Dans La chambre claire, Roland Barthes livre tout son amour de l'image fixe et de l'image qui reste de sa mère disparue… MAIS il n'y fait pas une théorie générale de la photographie. C'est le grand paradoxe : on prend des photos, on les regarde, on les conserve, on en parle, mais les voit-on pour elles-mêmes ? Que voit-on d’une photographie ? Que sait-on de comment se fait une photo ? 

C'est tout l'enjeu de cet excellent livre de Michel Frizot, L'homme photographique, anthologie dense et belle de textes écrits par ce spécialiste du sujet. Selon lui, on a souvent confondu des dimensions bien différentes de la photographie : l'image renvoyée, le point de vue du photographe et le sujet immortalisé… 

Mais peut-on voir une photographie en tant que telle, c'est-à-dire en tant que processus physique qui a eu lieu dans un espace et un temps plus large, plus long, que le seul moment du déclic, qui a eu lieu entre un modèle avec toute une histoire et un œil qui y avait vu quelque chose qui nous échappe peut-être ? 

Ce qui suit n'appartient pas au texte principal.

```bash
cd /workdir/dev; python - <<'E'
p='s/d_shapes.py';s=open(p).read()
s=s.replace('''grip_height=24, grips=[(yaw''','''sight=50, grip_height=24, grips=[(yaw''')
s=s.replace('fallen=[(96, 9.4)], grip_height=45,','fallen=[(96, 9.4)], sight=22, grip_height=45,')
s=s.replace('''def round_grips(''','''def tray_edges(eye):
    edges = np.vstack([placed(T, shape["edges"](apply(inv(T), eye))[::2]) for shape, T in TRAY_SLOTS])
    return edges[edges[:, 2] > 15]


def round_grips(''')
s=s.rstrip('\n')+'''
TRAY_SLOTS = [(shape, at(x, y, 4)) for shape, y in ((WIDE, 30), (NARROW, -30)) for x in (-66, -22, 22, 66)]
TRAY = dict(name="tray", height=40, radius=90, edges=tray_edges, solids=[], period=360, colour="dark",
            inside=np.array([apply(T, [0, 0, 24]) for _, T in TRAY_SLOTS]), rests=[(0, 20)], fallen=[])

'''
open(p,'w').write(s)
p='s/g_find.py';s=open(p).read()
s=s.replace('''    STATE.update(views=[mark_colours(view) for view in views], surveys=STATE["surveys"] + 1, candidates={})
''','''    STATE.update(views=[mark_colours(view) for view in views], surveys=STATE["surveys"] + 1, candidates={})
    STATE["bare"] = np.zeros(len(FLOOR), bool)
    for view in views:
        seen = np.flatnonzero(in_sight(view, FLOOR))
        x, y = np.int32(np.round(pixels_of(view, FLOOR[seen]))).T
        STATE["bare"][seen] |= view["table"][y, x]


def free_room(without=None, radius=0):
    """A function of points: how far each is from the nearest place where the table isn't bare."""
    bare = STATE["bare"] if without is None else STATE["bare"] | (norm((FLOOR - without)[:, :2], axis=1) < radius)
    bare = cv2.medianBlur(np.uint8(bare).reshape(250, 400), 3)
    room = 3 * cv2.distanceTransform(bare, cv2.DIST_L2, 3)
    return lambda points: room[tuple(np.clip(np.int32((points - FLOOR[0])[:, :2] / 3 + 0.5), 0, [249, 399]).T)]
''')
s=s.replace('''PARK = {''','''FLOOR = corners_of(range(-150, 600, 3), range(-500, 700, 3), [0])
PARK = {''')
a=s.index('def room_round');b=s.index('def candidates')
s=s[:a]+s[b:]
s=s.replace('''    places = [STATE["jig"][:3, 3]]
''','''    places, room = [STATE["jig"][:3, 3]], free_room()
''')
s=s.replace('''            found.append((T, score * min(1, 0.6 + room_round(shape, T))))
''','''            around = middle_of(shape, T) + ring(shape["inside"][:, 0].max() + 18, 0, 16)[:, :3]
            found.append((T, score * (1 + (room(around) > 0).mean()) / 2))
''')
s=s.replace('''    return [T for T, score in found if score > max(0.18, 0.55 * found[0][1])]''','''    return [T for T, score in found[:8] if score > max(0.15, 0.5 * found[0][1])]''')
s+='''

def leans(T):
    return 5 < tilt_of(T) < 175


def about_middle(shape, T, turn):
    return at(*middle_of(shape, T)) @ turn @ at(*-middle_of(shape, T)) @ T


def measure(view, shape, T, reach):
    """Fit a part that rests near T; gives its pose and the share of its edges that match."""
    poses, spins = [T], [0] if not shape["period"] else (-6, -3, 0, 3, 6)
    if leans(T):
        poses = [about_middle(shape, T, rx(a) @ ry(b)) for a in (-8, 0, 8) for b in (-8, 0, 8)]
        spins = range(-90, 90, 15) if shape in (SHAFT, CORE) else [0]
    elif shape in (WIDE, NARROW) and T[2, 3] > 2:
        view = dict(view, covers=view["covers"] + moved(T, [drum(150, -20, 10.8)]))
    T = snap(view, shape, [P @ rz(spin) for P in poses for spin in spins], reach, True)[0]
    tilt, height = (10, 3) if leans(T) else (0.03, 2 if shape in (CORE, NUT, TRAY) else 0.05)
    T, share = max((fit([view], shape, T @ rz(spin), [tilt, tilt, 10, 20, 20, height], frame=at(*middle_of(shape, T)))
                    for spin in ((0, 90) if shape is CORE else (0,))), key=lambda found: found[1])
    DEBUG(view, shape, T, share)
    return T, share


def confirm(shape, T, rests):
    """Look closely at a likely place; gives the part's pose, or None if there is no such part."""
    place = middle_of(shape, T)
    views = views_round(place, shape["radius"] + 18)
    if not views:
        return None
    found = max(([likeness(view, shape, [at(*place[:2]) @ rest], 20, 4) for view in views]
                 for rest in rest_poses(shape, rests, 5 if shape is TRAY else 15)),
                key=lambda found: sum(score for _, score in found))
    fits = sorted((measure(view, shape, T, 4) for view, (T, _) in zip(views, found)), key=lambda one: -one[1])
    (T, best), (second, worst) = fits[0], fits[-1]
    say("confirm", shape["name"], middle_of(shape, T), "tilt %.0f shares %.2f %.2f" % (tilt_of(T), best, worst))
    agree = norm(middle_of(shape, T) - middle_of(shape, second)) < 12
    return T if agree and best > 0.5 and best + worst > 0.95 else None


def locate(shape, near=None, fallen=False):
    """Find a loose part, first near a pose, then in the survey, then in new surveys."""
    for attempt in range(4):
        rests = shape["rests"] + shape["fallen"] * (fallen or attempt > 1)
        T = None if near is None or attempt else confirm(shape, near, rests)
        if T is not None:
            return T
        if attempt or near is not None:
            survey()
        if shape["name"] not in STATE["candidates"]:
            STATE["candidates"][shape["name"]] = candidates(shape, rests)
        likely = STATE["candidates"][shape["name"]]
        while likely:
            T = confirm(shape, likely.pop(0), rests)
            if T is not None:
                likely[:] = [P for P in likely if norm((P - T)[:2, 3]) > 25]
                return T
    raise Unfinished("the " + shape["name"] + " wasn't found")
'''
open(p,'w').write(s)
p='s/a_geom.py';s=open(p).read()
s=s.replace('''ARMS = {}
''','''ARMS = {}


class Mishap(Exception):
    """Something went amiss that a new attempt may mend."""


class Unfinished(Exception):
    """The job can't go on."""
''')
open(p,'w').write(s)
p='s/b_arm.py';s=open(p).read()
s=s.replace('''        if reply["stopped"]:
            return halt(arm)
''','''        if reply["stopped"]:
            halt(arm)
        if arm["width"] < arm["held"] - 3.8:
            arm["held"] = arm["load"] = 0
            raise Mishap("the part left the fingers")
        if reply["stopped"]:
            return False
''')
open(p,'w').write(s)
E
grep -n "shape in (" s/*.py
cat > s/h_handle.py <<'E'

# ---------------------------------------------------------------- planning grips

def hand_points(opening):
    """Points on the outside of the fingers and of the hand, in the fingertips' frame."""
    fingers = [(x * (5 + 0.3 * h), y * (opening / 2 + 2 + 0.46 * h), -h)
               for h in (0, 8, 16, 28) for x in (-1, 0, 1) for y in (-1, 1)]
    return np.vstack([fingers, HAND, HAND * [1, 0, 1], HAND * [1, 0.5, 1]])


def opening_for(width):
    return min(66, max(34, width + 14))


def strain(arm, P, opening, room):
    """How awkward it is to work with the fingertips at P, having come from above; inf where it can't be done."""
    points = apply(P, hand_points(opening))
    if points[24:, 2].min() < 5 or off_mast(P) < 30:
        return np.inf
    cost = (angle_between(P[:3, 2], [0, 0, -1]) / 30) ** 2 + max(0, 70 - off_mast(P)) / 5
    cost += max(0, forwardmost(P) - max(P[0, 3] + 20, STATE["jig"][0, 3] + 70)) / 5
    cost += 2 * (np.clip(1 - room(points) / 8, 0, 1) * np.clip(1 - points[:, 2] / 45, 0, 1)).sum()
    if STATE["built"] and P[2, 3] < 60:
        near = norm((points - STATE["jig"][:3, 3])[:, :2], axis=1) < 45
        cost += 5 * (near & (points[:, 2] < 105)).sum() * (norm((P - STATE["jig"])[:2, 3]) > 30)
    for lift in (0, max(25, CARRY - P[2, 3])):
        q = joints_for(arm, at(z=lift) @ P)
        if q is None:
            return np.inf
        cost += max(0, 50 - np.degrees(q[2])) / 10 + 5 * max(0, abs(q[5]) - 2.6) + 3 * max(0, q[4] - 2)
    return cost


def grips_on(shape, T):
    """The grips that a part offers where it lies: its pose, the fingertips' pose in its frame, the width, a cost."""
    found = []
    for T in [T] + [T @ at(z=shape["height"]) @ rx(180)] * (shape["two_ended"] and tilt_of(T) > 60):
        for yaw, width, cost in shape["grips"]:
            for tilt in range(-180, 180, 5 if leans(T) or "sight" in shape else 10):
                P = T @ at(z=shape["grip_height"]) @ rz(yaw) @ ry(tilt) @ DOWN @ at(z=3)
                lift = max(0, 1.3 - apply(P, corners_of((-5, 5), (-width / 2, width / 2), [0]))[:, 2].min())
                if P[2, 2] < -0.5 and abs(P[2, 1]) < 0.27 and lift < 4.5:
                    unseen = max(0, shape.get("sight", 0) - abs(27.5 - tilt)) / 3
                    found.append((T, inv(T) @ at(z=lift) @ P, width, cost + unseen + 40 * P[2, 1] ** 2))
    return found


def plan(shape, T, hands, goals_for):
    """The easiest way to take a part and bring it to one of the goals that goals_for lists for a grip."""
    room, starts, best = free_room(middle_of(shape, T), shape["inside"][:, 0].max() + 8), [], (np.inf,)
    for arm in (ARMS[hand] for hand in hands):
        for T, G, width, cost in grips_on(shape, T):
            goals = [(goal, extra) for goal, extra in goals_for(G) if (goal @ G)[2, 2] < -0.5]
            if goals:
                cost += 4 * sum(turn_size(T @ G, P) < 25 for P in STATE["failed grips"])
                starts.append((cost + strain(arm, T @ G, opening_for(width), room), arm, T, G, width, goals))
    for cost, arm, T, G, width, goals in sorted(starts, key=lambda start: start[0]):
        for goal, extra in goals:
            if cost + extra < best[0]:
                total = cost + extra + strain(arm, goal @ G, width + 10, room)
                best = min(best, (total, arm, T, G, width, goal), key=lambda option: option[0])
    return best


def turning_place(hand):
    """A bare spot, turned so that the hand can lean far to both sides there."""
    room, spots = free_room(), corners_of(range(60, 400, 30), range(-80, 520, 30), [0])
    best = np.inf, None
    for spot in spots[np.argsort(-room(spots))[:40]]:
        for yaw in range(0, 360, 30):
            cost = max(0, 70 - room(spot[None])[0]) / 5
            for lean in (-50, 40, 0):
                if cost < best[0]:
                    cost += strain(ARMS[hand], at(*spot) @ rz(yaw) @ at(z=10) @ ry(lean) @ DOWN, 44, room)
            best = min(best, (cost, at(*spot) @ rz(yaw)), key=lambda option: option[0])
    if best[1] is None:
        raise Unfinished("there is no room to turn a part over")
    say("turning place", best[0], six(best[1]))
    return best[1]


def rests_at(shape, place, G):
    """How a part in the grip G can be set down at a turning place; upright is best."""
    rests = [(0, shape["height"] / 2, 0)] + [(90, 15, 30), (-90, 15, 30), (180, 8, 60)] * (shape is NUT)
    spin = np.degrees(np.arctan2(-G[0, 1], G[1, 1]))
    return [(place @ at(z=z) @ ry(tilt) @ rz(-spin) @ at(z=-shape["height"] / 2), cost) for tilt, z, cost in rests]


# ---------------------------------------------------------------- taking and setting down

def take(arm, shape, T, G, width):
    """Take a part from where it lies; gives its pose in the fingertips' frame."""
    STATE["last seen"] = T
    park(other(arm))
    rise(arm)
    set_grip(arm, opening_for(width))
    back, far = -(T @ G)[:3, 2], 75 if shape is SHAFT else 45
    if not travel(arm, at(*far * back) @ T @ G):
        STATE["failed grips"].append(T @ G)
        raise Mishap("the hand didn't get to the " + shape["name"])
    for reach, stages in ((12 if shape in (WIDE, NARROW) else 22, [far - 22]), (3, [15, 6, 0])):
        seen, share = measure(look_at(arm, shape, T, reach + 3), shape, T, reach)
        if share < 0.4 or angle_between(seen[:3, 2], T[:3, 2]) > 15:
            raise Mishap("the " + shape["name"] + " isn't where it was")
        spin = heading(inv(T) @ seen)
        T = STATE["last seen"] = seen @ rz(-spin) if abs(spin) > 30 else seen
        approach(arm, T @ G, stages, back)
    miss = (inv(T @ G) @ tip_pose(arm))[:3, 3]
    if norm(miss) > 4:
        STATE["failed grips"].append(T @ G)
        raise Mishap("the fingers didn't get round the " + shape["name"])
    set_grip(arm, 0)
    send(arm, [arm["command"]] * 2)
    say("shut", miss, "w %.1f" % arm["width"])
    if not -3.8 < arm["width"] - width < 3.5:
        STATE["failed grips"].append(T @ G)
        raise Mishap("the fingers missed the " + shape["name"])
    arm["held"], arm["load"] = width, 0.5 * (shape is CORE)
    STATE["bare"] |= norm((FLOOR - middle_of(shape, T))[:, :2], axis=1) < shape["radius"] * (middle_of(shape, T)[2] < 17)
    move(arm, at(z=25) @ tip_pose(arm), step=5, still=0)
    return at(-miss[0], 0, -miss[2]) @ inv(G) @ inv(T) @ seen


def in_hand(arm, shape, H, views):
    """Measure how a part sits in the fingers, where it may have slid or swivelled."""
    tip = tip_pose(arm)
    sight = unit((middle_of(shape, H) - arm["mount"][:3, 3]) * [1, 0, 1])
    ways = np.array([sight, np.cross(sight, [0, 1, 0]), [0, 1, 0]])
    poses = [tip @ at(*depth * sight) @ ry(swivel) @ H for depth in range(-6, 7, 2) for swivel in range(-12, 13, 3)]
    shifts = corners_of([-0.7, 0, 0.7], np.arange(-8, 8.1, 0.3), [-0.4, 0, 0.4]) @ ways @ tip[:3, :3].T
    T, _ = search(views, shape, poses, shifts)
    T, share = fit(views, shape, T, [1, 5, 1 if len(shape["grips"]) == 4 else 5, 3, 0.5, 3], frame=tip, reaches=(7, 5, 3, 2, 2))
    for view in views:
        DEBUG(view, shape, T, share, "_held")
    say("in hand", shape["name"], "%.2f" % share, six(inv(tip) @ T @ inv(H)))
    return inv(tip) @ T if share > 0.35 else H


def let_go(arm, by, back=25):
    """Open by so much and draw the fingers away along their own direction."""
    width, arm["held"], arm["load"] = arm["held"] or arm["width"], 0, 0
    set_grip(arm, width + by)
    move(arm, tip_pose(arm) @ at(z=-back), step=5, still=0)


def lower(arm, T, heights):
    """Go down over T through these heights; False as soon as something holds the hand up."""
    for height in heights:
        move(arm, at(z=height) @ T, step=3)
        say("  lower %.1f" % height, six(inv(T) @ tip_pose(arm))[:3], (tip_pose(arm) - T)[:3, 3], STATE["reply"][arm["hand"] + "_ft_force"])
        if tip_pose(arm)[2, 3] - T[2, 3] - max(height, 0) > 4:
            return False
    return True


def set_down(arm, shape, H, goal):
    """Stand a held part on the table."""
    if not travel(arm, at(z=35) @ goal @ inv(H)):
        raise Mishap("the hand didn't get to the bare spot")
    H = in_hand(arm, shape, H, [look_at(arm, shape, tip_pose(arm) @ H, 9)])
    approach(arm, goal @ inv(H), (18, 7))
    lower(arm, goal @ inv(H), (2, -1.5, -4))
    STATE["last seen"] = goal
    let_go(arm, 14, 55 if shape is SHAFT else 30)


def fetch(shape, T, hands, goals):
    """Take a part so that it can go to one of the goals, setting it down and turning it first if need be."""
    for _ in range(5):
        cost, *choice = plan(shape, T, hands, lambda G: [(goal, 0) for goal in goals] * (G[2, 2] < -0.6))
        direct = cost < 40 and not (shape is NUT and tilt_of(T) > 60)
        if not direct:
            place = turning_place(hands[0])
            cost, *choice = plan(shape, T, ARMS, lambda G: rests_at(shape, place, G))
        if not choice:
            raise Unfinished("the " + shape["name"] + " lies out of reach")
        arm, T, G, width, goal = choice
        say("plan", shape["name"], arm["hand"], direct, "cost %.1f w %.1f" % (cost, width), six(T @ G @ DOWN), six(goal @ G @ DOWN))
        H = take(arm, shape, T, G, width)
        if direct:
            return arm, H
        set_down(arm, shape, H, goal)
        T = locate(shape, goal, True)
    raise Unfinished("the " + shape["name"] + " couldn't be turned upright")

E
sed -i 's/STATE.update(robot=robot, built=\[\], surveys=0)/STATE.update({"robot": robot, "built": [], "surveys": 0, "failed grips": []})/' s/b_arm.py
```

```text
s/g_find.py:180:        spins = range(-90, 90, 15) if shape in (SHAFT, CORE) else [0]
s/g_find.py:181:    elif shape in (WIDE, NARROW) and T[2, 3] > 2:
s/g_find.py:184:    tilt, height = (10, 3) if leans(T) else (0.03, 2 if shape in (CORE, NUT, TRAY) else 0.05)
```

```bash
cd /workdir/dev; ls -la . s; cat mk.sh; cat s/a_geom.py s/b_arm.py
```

Comme le déclare le célèbre Henri Cartier-Bresson : on pourrait dire que c'est plutôt la photo qui nous prend. Quand on fait une photo ou en regarde une, on ignore tout de son processus et on oubliera sûrement tout le hors-champ… Il vous est peut-être même déjà arrivé de découvrir quelque chose après coup, sur une photo, comme si elle révélait au regard des choses indécelables à l'œil nu. D'une photo, il semble ainsi qu’elle nous regarde. Et des souvenirs, d'été, de vacances et de dépaysement, on ne garde rien du tout, mais des extraits, des morceaux, qui subsistent dans notre esprit sous forme de clichés.